The implications are immediate. The staple of Goan tables, clams, mussels, and oysters, are filter feeders; they accumulate what is in the water. Fish, in turn, absorb contaminants through the food web. The shellfish we once gathered with confidence are now part of a system carrying invisible risks. What enters the water, enters us.

The implications are not abstract. Long-term exposure to such contaminants has been associated with serious health risks. In Goa, where concerns about rising cancer cases are increasingly being voiced, the absence of systematic monitoring of water quality and exposure pathways is difficult to justify.

Making progress viable

This crisis is unfolding in a State that receives some of the highest rainfall in the country. Scarcity here is not inevitable; it is the result of choices. It is worth recalling that late Manohar Parrikar recognised this challenge as Goa’s CM and encouraged open, informal dialogues on how Goa could better capture, store, and use its monsoon bounty. Those after him have yet to translate his vision into sustained action.

This is the reality of our governance today. There has been little investment in harvesting and storing monsoon water at scale. Traditional systems, village lakes, wetlands, and catchments have been neglected.
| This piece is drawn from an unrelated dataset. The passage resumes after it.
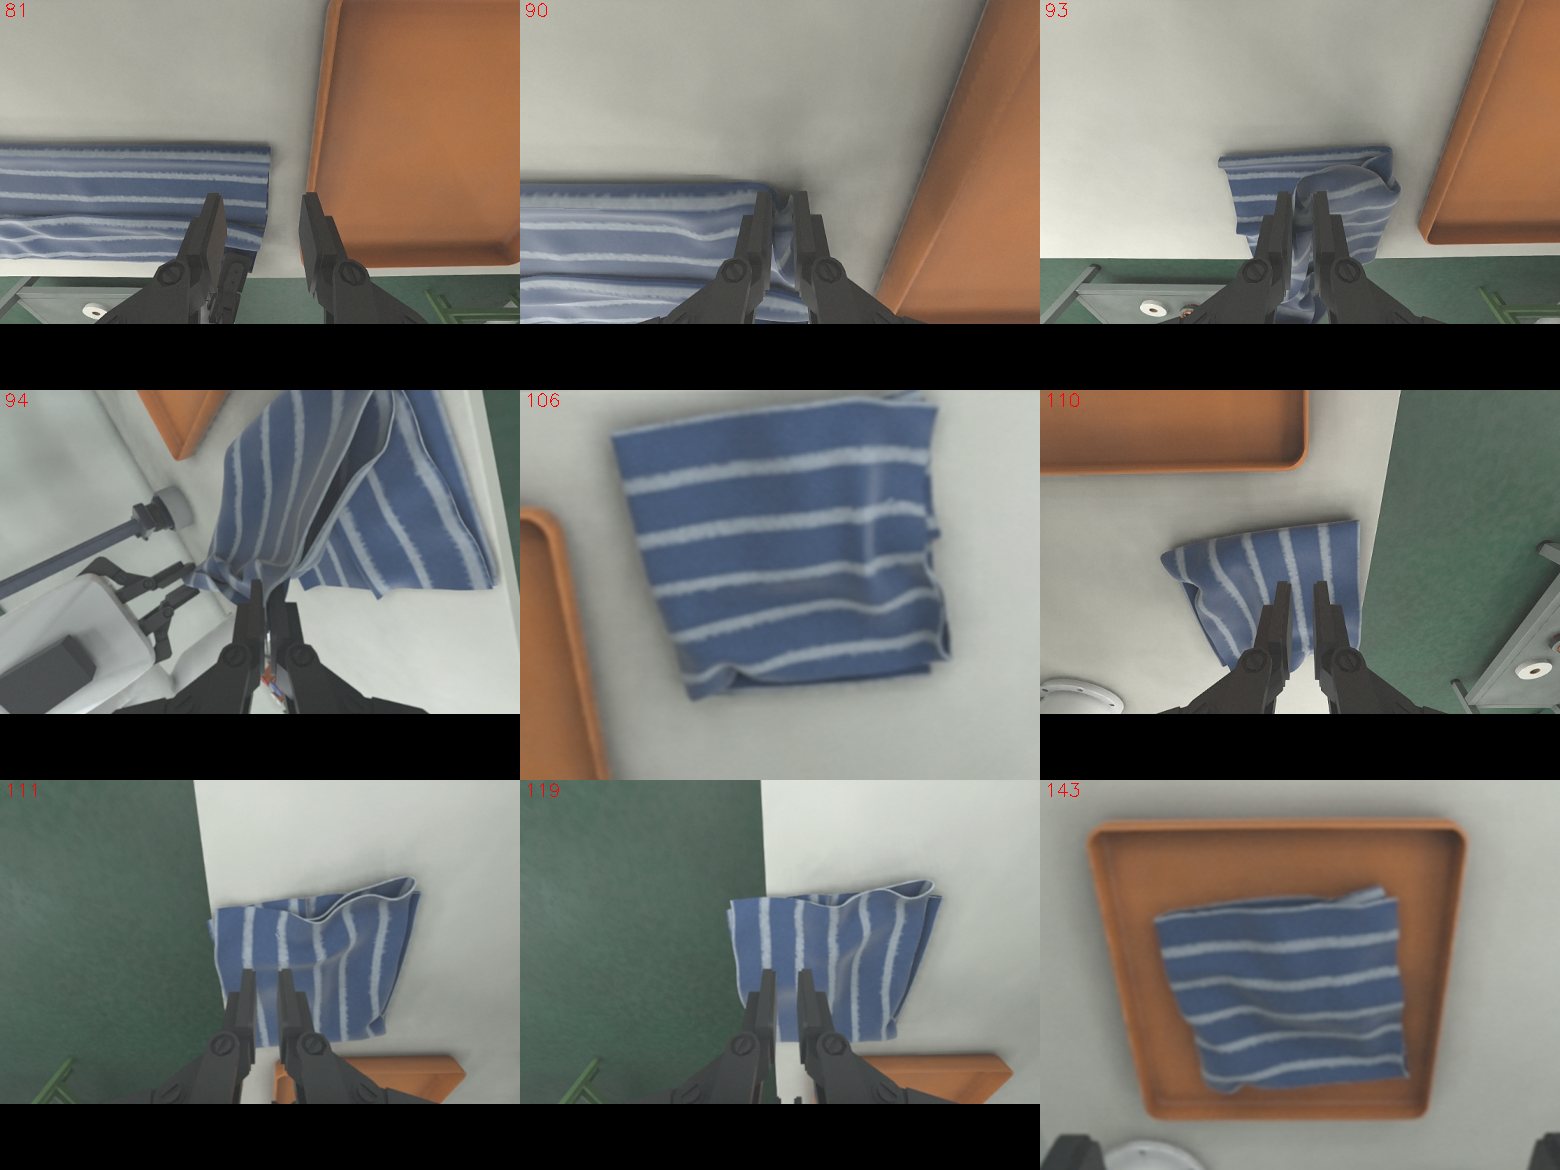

Instead, development continues to expand into and around water bodies, weakening the very systems that sustain the State. Villages contend with unreliable supply even as high-consumption projects, private pools, landscaped estates, and large-scale infrastructure continue to receive approvals without transparent assessment of long-term impacts.

This raises a fundamental question, one that was asked by Aldona MLA Carlos Ferreira in the recent Legislative Assembly: how are approvals being granted without assessing carrying capacity?

Development is moving ahead without strengthening systems that sustain it. Water connects all of these concerns, scarcity, contamination, health, and livelihoods, and reveals the cost of decisions made without regard for limits.

The challenge is not to halt progress, but to make it viable. Development that ignores water availability, allows contamination to persist, and neglects long-term resilience ultimately undermines itself. We are not facing a distant problem. We are living through the early stages of it. If this trajectory continues, water bankruptcy will not remain a warning. It will become Goa’s reality.